In accordance with the KEC method, the measurement is performed qualitatively based on the following criteria from the measurement values obtained at a frequency of 80 to 2000 MHz.
SE is 50 dB or more: ○
SE is 30 or more and less than 50 dB: Δ
SE is less than 30 dB: ×

[Example 1]
Manganese acetate is used as a transesterification catalyst, phosphorous acid is used as a stabilizer, antimony trioxide is used as a polymerization catalyst, and 0.06% by weight of silicon oxide particles (average particle size: 1.8 μm) is used as a lubricant. The polyethylene terephthalate pellets of o-chlorophenol solvent) were dried, melted at a melting temperature of 280 to 300 ° C., and then extruded onto a rotary cooling drum having a surface temperature of 20 ° C. to obtain an unstretched film having a thickness of 520 μm.

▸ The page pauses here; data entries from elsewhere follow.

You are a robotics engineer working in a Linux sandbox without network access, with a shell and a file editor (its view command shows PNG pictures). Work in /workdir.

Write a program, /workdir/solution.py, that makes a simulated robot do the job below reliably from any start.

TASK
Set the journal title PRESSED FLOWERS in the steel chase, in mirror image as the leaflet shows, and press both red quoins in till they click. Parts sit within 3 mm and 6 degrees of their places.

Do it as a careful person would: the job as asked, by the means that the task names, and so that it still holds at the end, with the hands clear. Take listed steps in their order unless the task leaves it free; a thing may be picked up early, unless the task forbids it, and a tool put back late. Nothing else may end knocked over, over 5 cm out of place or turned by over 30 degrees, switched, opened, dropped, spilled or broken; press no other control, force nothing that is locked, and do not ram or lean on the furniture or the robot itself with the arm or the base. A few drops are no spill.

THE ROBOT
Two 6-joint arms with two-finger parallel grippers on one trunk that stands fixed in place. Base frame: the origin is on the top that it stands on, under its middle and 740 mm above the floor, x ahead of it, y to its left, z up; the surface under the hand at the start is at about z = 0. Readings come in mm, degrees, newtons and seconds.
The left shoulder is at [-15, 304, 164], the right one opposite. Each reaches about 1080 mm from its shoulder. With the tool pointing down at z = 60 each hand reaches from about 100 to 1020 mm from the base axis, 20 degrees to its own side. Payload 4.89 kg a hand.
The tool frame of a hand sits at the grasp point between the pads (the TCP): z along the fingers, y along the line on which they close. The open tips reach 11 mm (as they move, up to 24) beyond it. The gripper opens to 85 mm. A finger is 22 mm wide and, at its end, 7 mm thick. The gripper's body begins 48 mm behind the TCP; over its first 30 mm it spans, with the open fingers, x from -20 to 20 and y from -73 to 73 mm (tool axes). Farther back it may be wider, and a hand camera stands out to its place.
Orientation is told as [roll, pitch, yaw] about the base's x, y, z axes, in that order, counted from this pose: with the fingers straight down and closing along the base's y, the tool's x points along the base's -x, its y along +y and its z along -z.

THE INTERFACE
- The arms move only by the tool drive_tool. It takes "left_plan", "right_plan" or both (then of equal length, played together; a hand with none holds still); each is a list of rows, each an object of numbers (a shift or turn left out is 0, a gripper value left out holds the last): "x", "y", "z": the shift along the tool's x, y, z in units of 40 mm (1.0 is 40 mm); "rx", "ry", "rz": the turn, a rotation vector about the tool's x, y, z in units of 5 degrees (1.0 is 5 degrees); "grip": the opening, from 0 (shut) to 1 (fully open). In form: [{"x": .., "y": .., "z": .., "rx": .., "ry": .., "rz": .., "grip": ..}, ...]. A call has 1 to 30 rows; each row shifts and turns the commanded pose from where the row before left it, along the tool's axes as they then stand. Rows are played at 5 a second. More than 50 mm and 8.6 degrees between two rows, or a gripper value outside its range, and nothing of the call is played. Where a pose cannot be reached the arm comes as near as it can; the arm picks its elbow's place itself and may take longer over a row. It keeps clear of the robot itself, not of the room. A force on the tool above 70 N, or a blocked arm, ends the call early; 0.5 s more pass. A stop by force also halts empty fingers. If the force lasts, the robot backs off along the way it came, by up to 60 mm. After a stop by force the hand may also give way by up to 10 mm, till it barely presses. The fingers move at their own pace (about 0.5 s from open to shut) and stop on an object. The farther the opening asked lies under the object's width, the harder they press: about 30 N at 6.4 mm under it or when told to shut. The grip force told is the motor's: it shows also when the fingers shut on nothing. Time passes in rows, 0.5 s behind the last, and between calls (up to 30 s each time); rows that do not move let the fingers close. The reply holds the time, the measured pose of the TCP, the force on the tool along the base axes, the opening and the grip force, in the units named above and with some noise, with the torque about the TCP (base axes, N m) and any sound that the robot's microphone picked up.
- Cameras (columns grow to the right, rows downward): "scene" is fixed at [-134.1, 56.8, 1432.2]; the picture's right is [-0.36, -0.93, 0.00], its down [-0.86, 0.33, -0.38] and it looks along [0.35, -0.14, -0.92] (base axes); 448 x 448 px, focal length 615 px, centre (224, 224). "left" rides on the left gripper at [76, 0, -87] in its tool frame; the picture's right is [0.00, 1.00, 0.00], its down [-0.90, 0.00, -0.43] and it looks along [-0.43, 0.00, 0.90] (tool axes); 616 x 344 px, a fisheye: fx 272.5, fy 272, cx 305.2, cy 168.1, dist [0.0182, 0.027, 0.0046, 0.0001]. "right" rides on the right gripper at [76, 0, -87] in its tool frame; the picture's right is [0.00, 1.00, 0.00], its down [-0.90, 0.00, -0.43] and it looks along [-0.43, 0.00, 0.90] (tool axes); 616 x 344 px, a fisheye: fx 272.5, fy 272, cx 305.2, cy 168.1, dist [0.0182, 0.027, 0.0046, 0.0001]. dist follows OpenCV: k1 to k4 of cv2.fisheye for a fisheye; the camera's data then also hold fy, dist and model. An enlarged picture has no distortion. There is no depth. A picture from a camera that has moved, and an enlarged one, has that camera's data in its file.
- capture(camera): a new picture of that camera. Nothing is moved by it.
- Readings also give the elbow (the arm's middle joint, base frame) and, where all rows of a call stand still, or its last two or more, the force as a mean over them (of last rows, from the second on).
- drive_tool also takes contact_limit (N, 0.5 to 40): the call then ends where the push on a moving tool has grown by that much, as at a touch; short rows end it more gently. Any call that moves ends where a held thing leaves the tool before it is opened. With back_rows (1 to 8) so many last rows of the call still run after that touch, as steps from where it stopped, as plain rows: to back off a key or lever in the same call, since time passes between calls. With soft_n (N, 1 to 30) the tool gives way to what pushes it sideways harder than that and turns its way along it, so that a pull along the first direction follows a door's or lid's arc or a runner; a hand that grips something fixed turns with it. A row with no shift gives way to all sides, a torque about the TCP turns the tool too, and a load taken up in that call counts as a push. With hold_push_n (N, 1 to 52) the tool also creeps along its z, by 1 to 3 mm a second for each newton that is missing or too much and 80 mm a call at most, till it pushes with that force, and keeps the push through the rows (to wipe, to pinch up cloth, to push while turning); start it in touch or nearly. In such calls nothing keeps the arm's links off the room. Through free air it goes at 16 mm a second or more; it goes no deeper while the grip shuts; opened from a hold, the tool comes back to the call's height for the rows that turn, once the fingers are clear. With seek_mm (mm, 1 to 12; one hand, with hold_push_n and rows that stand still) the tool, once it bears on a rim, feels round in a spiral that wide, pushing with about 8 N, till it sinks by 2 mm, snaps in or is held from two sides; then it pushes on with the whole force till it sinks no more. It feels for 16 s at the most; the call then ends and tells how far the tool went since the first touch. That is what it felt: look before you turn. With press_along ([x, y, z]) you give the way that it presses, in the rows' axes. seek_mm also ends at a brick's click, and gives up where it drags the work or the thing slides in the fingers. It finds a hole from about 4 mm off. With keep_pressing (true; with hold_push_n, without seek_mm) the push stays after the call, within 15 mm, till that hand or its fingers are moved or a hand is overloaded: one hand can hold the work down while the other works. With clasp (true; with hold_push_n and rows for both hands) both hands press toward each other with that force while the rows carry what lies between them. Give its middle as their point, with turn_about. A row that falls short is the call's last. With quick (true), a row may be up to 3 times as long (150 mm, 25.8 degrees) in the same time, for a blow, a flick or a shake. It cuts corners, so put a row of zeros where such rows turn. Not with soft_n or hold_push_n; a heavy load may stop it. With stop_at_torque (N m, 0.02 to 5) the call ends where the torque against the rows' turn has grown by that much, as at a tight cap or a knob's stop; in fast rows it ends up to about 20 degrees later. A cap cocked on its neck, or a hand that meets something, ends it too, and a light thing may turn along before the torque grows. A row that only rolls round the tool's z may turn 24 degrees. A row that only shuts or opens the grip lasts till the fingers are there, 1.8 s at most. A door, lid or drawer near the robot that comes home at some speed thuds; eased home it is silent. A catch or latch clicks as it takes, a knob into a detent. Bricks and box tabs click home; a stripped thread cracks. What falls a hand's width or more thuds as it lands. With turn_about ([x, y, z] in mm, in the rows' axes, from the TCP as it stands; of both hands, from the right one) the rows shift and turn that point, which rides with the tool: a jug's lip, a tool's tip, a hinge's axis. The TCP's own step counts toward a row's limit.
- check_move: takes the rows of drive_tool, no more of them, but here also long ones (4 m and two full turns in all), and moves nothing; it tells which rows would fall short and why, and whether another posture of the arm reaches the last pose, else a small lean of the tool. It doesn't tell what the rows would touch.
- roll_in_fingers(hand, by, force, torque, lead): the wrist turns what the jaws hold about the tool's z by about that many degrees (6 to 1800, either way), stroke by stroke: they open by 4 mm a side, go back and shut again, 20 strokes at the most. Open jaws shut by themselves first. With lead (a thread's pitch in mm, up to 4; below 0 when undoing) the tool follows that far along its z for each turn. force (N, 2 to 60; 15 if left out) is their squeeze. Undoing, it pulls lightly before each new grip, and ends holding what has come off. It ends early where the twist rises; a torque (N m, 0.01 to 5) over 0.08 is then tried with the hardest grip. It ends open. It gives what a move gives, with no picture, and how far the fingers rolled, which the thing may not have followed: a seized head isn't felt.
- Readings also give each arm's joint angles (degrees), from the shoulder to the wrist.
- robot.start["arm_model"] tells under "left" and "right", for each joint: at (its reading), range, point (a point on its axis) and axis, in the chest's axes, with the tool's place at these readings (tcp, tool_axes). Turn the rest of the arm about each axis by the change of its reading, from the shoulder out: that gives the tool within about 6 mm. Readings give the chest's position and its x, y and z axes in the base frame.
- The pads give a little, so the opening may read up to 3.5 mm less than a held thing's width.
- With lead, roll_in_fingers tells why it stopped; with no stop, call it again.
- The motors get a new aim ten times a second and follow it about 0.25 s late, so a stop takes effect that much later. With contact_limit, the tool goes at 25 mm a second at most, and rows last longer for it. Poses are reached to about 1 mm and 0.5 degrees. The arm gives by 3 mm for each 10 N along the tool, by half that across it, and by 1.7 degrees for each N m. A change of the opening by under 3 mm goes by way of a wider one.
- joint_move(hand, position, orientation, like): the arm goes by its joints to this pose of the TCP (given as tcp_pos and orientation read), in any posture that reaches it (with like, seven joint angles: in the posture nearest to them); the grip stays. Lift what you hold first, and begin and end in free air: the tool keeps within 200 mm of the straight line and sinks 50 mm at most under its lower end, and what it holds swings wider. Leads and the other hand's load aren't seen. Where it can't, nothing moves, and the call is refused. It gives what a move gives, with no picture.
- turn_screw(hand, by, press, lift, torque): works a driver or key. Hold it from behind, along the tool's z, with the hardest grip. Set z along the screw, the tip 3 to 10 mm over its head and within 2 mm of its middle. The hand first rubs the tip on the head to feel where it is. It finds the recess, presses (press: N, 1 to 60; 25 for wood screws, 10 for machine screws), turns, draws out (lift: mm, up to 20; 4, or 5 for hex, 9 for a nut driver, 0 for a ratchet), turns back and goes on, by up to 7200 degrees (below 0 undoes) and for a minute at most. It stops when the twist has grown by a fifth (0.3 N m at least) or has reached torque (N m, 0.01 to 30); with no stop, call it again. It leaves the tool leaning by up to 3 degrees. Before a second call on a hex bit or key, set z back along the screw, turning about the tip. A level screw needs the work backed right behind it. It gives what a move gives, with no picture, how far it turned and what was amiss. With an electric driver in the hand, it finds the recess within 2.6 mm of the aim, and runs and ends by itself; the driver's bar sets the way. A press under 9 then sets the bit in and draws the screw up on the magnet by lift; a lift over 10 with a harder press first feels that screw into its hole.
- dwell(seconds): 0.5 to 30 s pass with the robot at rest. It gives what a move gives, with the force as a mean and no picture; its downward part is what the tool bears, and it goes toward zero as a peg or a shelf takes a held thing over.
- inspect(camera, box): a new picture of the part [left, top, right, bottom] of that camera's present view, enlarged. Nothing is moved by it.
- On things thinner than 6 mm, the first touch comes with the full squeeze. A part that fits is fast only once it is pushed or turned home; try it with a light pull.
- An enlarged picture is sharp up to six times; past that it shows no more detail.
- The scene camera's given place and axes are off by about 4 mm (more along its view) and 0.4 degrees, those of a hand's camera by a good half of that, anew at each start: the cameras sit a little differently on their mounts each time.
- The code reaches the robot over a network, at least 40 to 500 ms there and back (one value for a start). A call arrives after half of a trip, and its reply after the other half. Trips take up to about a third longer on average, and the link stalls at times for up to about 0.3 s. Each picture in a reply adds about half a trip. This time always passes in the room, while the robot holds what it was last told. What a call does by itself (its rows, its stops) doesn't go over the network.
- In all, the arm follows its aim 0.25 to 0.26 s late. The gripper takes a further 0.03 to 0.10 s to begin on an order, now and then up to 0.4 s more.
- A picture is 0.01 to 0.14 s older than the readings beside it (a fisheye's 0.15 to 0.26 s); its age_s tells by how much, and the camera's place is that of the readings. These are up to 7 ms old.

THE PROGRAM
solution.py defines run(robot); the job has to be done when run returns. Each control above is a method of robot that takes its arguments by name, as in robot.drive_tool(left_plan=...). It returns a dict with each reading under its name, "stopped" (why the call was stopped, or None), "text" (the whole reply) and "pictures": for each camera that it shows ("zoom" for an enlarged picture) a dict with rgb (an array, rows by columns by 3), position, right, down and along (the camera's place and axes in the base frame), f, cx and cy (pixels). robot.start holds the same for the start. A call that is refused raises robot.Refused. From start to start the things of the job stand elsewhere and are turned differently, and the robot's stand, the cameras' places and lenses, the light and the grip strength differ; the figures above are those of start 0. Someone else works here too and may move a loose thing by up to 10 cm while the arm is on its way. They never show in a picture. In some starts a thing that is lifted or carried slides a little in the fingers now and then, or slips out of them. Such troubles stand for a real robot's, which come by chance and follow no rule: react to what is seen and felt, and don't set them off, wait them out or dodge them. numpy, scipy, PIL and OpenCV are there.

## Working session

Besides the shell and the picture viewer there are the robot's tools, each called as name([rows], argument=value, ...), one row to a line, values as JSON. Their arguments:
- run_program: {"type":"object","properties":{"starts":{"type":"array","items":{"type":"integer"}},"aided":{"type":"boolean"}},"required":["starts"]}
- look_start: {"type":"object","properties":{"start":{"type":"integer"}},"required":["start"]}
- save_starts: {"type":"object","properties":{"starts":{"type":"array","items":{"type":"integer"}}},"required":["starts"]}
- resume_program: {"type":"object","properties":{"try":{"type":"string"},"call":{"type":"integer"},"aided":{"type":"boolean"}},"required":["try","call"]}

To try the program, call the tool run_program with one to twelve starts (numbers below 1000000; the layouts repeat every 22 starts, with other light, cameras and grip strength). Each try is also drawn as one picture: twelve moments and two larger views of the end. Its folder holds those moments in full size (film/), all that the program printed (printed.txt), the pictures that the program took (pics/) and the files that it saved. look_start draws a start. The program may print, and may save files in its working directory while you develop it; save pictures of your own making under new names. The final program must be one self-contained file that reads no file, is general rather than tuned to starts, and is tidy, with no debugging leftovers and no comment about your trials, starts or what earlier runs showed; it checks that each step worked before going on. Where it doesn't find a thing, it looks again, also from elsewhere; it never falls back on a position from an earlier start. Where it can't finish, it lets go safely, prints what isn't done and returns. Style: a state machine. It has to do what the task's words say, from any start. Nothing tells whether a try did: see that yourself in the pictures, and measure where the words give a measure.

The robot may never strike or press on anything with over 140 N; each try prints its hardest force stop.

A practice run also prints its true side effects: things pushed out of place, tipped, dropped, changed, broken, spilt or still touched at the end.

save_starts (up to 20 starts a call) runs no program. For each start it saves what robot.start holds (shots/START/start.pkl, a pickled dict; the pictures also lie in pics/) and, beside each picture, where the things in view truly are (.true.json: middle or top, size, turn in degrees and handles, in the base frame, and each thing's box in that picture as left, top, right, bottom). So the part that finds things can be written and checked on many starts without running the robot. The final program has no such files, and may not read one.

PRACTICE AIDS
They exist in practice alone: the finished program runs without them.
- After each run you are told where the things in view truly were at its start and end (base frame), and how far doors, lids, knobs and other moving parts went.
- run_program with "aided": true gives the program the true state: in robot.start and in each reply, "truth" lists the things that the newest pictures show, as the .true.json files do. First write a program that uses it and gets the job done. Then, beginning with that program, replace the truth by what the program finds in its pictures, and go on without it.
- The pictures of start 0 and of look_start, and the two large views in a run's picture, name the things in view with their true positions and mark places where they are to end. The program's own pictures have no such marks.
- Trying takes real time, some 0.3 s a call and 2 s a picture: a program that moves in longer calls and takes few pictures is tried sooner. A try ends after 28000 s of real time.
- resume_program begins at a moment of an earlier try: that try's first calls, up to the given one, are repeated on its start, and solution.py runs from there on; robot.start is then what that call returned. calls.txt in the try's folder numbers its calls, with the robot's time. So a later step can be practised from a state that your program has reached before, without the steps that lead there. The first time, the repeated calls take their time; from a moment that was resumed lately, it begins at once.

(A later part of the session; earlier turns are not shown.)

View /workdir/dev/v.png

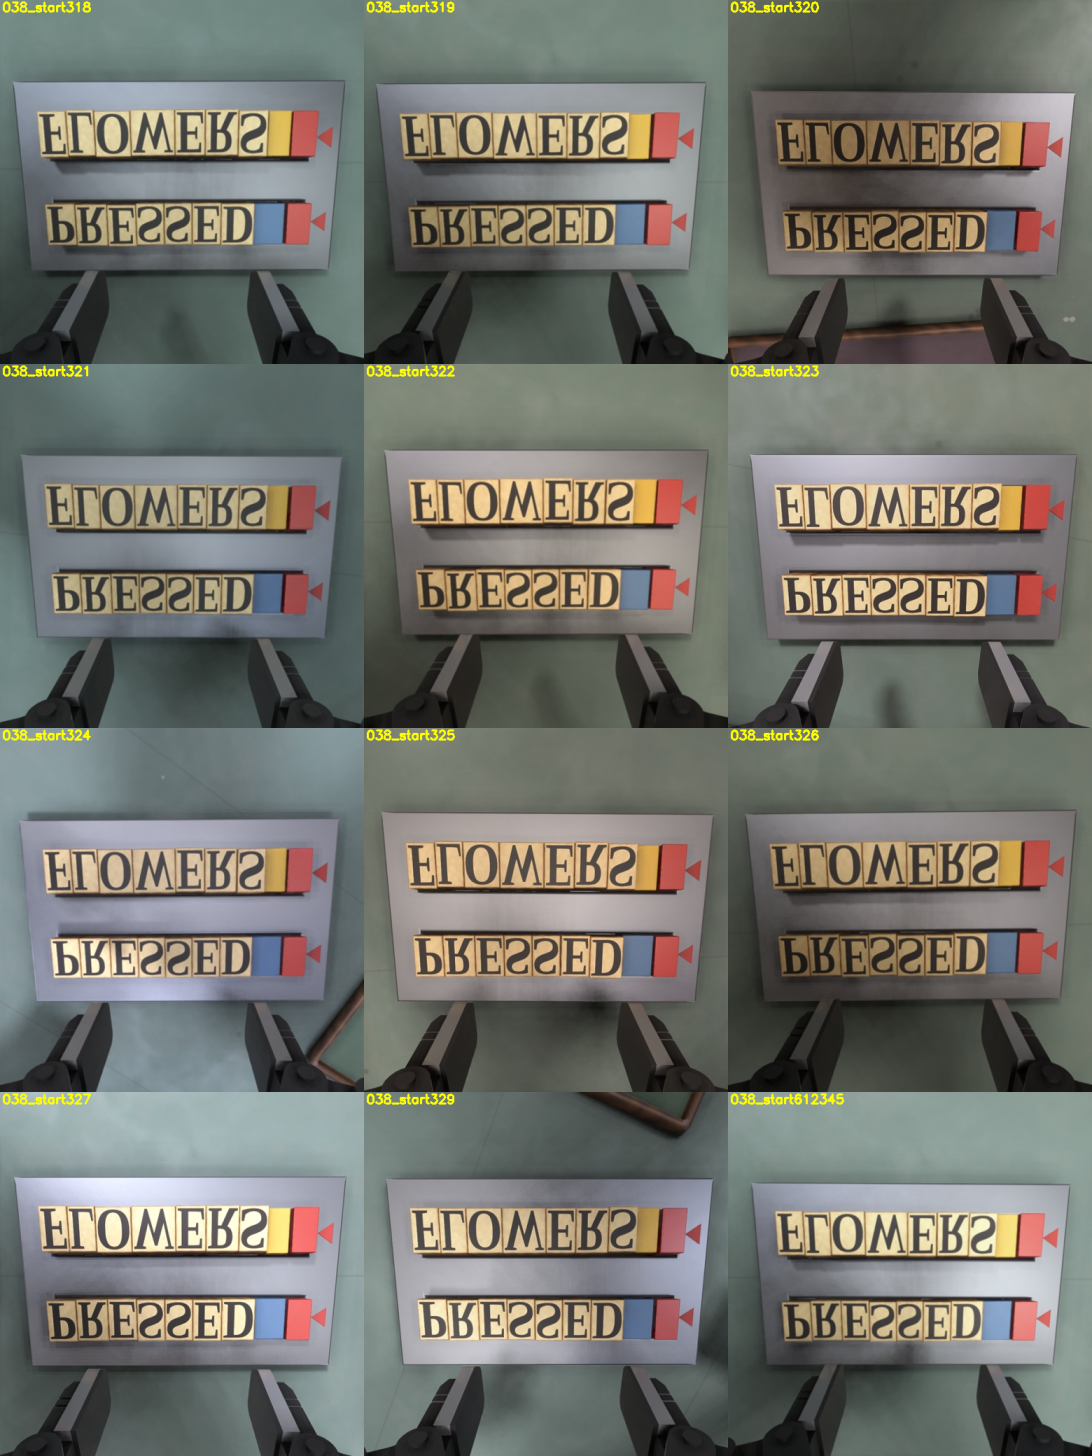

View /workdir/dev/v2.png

  The obtained unstretched film is preheated to a temperature of 75 ° C., then heated by an IR heater with a surface temperature of 800 ° C. from above 15 mm between low-speed and high-speed rolls, stretched 3.6 times in the machine direction, and rapidly cooled. Subsequently, the film was supplied to a transverse stretching machine and stretched 3.9 times in the transverse direction at a temperature of 120 ° C. The obtained biaxially oriented film was heat-set at a temperature of 230 ° C. for 5 seconds to obtain a heat-fixed biaxially oriented polyester film having a thickness of 38 μm.

  On one side of the obtained stretched film, 100 parts by weight of a water-soluble acrylic resin, 2 parts by weight of 3-glycidoxypropyltrimethoxysilane, and carbon nanofibers (average diameter) produced as a conductive substance by a gas phase catalyst synthesis method. An aqueous paint (solid content concentration 70% by weight) mixed with 50 parts by weight (20 nm, length 0.1 to 10 μm) was applied in a mesh form by screen printing and dried at a temperature of 140 ° C. for 90 seconds to form a conductive layer. A net-like conductive layer having a thickness of 15 μm and a line width of 12 μm and a mesh of 100 was formed to obtain an electromagnetic wave shielding film.

[Example 2]
An ultraviolet curable acrylic resin was laminated on the surface of the conductive layer of the electromagnetic wave shielding film obtained in Example 1 so that the dried film had a thickness of 5 μm, and then irradiated with ultraviolet rays to form a hard coat layer on the surface of the conductive layer. The obtained film had excellent scratch resistance and good durability.

[Comparative Example 1]
In Example 1, it carried out similarly to Example 1 except not having formed the conductive layer.

[Comparative Example 2]
Example 1 was the same as Example 1 except that the thickness of the conductive layer was 20 μm and the line width was 100 μm.

[Comparative Example 3]
Example 1 was the same as Example 1 except that the thickness of the conductive layer was 1.2 μm and the line width was 1 μm.
The obtained results are summarized in Table 1.

  The electromagnetic wave shielding film of the present invention described above achieves both excellent transparency and electromagnetic wave shielding properties at the same time, so that it is particularly a display device such as an electronic device, a liquid crystal display (LCD) or a plasma display in a transparent opening. It can be suitably used as a front plate of a display screen of a panel (PDP).

Claims (4)

  An electromagnetic wave shielding film in which a conductive layer containing carbon nanotubes or carbon nanofibers in a binder resin is formed on at least one surface of a transparent thermoplastic resin film, and the visible light transmittance of the electromagnetic wave shielding film is 50 %, And an electromagnetic wave shielding characteristic in a frequency band of 80 to 2000 MHz is 30 dB or more.   The electromagnetic wave shielding film according to claim 1, wherein the conductive layer has a mesh or linear form.   The film for electromagnetic wave shielding according to claim 1 or 2, wherein the binder resin is a water-soluble resin or a water-dispersible resin.   The film for electromagnetic wave shielding according to claim 1, wherein the conductive layer is further formed using a silane coupling agent.